Arteta has been criticised for leaning into the pressure, telling his players to “love” the noise pre-match, but what is the alternative? Pretending this doesn’t matter, that the walls are not actually falling in? Informing his squad that they are wrong to believe this is everything they have ever wanted and worked for? How about enforced relaxation, a prescribed cocktail and chit-chat hour every Tuesday and Thursday? The programme called this “a huge London derby”, which might sound ridiculous given Arsenal have never lost to Fulham in a league match, but was unquestionably true. Everything is huge here. Maybe that has been the case for so long they have finally learned how to live in a world constantly trying to eat them, seemingly fuelled by their suffering, learned how to dance in the rain.

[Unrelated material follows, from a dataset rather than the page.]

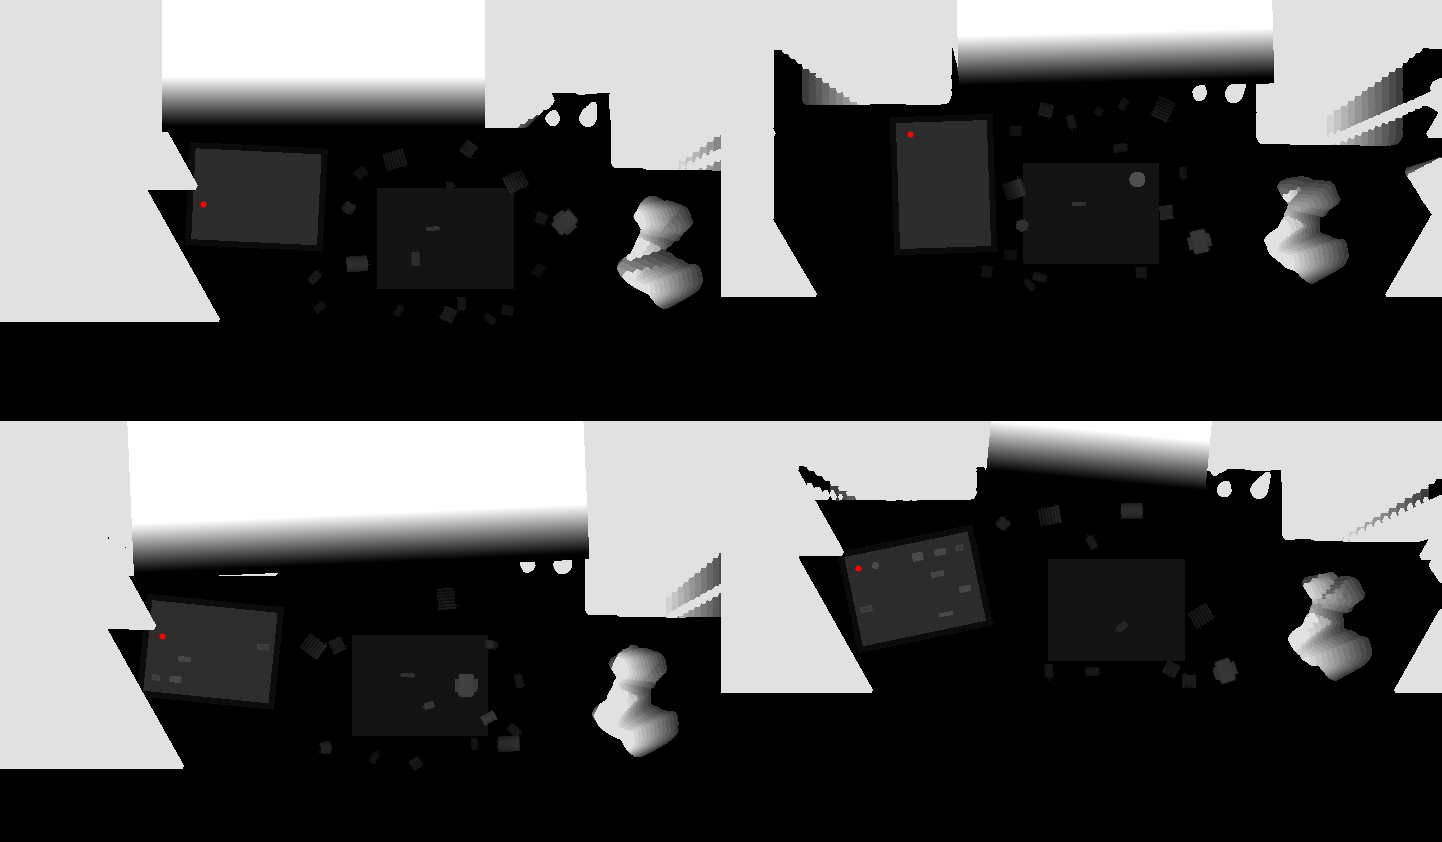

Talk now will be of six points that are not really six points, a false lead, City’s success considered as inevitable as Arsenal’s collapse. Yet Arsenal have only three games to survive, City five, including three teams in the top eight. All Arsenal’s remaining opponents currently reside in the bottom seven; West Ham collapsing in on themselves, Burnley both relegated and managerless, Crystal Palace likely preoccupied by the impending Conference League final.

Albeit in a world less confusing and confused, Arsenal won the reverse fixtures by a combined 5-0. This is what they are good at, what this squad was built for at massive expense and effort. And if anyone can push them over the finish line, it will be Saka.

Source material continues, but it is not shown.